Immune Checkpoint Inhibition in Prostate Cancer: Challenges and Progress. (#14)

Shahneen Sandhu 1
  1. Peter MacCallum Cancer Centre, Melbourne, Australia

Prostate cancer affects one in six men. Advanced prostate cancer invariably progresses to castration resistant prostate cancer (CRPC), which is lethal due to treatment resistance. There is an unmet need in CRPC to develop new therapies that improve outcome.

 

Cancer immunotherapies that block immune checkpoints and release T cell effector function such as anti-CTLA-4 mAb (ipilimumab) and the anti-PD-1 mAbs (nivolumab, pembrolizumab) have been designated breakthrough treatments for many cancers because of the durable responses and unprecedented survival benefit. However, in prostate cancer, these immune checkpoint inhibitors remain relatively poorly developed and efficacy to single immune checkpoint blockade has generally been poor. This has been attributed to the low mutational load and PD-L1 expression in prostate cancer.

 

Although the presence of inflammatory cells have been detected in prostate cancer tissues implying that this tumour is subject to a host immune response, the relative proportion and quality of prostate infiltrating immune cells in mCRPC has not been well characterised.
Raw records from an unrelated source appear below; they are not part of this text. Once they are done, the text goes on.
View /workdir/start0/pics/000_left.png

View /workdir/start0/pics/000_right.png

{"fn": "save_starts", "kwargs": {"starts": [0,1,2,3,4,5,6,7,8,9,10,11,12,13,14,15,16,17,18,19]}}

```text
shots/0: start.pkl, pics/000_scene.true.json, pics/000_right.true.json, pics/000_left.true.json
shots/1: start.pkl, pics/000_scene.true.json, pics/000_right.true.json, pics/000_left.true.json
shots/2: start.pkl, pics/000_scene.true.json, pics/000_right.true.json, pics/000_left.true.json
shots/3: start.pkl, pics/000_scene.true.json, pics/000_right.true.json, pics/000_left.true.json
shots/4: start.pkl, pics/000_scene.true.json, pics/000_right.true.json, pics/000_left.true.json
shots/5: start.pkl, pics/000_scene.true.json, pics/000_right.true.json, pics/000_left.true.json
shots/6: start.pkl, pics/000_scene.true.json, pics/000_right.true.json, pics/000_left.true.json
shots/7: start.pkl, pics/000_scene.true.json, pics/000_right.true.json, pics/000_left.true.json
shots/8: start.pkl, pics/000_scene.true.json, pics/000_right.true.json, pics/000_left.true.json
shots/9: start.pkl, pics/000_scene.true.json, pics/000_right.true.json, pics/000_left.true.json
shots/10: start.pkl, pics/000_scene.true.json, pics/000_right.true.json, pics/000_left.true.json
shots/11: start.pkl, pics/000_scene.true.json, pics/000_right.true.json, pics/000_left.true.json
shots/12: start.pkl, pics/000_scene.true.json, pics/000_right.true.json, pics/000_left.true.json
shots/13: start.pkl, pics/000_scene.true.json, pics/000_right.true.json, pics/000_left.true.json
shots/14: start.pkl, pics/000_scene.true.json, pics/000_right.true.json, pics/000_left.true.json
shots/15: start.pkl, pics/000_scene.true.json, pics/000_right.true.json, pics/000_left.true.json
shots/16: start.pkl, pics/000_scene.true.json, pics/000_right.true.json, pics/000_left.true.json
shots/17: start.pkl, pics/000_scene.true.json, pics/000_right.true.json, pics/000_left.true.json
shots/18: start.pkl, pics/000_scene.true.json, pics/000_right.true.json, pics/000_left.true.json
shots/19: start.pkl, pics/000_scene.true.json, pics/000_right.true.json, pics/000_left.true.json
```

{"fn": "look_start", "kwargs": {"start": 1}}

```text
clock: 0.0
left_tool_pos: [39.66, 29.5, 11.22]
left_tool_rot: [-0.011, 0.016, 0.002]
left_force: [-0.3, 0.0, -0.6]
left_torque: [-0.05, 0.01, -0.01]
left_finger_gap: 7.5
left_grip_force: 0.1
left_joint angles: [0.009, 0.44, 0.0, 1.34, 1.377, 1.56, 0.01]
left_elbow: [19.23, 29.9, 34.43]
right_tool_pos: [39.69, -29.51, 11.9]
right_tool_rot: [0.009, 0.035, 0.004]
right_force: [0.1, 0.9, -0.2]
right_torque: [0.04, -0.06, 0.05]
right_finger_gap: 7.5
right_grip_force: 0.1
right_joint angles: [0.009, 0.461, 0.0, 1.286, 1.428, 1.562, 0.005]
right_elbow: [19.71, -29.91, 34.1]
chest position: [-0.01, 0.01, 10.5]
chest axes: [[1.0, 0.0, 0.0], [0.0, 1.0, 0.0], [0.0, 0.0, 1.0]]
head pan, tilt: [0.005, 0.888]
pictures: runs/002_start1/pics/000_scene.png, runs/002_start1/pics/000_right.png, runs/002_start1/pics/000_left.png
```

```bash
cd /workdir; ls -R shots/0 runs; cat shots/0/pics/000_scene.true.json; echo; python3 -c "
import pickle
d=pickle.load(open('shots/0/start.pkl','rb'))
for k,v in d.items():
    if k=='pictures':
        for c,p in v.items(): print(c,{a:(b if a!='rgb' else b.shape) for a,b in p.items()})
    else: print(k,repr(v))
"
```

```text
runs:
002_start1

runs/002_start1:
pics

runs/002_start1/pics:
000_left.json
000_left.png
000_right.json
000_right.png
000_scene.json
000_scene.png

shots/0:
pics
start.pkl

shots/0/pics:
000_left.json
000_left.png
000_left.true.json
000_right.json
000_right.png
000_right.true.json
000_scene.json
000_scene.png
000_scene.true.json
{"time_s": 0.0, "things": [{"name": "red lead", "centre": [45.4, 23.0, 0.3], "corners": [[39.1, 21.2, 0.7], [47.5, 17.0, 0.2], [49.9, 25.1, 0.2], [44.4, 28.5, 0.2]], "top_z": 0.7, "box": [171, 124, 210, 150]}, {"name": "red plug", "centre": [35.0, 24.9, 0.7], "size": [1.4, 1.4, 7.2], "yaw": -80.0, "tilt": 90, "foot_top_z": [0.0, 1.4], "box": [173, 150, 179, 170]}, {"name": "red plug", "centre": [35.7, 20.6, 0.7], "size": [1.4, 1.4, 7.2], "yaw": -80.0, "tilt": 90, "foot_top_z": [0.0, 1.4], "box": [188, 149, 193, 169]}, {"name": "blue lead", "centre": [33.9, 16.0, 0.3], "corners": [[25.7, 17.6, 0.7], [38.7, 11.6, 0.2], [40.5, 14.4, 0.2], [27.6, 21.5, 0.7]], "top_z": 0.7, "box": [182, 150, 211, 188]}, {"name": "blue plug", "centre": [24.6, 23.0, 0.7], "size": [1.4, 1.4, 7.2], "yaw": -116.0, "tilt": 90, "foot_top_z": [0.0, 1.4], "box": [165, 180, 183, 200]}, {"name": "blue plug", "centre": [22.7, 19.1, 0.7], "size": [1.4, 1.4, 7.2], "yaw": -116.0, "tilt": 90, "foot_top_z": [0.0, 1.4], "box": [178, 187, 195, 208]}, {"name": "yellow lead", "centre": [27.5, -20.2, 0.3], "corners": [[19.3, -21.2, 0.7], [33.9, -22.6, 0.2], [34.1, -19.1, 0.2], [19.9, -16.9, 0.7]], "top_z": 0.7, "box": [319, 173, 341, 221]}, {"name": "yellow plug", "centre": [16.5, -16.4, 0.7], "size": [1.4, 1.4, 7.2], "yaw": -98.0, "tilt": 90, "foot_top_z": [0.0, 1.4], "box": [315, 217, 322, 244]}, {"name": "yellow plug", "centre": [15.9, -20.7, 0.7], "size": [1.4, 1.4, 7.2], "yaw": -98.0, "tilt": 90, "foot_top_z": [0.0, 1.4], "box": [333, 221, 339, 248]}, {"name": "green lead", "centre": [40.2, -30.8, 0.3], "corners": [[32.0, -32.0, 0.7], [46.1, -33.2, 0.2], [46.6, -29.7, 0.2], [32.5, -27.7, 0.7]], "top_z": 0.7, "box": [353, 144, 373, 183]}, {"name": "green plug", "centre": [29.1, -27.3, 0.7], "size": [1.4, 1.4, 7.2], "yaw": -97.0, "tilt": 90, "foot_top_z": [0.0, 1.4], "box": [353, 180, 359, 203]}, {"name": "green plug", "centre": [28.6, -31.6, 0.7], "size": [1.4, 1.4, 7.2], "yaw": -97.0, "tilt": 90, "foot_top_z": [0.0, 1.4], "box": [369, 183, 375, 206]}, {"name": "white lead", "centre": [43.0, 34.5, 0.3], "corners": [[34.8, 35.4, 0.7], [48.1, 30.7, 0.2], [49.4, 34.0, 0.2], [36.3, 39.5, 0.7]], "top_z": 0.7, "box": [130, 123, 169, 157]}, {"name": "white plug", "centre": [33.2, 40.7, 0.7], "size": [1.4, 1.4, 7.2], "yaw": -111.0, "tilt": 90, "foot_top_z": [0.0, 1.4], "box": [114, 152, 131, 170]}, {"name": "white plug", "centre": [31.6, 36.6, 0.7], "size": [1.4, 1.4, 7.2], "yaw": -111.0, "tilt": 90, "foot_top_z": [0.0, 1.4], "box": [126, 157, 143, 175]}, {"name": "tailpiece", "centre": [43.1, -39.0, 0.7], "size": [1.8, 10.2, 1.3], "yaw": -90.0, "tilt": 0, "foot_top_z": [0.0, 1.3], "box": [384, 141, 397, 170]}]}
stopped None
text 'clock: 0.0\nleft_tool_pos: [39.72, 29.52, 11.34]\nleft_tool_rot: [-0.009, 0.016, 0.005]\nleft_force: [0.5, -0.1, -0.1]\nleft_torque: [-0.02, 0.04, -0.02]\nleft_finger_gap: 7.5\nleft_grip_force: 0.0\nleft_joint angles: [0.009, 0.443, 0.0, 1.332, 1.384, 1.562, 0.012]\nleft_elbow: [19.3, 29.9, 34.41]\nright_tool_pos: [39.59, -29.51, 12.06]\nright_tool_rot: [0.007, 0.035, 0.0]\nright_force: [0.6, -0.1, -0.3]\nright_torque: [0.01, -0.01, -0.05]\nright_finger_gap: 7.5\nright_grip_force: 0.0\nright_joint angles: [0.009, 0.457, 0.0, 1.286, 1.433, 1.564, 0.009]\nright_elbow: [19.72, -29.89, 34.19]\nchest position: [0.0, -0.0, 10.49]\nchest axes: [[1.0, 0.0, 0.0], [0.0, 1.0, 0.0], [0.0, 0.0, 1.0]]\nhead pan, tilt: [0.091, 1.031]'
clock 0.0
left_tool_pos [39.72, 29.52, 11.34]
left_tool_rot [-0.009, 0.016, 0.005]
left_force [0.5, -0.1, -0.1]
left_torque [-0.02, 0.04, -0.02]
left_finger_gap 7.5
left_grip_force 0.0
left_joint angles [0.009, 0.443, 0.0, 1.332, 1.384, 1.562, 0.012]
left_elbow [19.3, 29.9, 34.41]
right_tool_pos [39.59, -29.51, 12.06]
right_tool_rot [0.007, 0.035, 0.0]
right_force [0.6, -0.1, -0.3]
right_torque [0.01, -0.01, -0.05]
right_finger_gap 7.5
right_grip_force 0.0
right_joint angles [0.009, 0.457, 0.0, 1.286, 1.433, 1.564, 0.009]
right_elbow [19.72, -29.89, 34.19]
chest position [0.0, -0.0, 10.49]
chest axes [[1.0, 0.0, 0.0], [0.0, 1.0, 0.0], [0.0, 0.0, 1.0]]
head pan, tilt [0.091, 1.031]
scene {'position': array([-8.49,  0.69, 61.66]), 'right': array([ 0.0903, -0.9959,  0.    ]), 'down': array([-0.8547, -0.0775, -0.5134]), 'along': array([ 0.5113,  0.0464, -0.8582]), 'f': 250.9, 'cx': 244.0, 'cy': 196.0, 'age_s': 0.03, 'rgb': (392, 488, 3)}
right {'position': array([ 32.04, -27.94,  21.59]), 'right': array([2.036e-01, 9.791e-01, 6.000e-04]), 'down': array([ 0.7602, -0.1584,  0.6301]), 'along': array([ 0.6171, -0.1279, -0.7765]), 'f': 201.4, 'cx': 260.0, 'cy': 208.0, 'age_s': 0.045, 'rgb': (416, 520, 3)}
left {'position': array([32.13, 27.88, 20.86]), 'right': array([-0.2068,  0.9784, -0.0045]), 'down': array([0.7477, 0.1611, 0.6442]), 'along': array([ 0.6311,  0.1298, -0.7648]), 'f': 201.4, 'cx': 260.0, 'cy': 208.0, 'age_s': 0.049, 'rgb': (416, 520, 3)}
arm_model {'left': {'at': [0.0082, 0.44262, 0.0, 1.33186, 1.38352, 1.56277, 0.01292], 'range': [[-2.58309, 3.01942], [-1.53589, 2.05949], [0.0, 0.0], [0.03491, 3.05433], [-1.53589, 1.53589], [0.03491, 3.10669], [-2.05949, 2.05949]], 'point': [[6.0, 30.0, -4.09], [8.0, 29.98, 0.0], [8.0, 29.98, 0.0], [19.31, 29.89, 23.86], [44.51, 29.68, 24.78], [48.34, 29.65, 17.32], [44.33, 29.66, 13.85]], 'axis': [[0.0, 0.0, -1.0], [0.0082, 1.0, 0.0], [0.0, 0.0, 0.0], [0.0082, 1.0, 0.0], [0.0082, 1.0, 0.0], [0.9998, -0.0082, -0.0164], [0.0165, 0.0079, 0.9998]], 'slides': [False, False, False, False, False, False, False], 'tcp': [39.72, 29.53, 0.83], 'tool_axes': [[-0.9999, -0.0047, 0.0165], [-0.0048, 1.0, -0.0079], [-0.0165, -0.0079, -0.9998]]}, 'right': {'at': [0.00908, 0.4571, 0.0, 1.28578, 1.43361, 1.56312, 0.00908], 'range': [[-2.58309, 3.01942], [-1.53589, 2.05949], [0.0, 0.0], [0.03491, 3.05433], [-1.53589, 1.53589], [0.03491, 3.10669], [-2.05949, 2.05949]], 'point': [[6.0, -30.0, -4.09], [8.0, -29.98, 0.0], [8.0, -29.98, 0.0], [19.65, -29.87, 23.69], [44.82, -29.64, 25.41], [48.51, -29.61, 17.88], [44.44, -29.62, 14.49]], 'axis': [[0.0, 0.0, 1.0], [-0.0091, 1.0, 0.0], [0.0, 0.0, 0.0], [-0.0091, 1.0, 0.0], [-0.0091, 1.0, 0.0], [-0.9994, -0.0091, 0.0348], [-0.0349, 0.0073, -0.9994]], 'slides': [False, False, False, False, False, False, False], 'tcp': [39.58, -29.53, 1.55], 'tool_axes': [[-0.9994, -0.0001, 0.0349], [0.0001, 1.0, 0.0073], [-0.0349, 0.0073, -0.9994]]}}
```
Furthermore, the tumour microenvironment of prostate cancer may be more immunosuppressive than other tumour types and thus the immune response may be undermined by other factors.  To enhance responses in a greater proportion of patients with metastatic CRPC, it is critical to define the immune infiltrates and microenvironment within prostate cancer, to allow novel combinations of immunotherapeutic strategies to be rationally designed. I will outline the recent and ongoing efforts to develop immune therapies for patients with prostate cancer.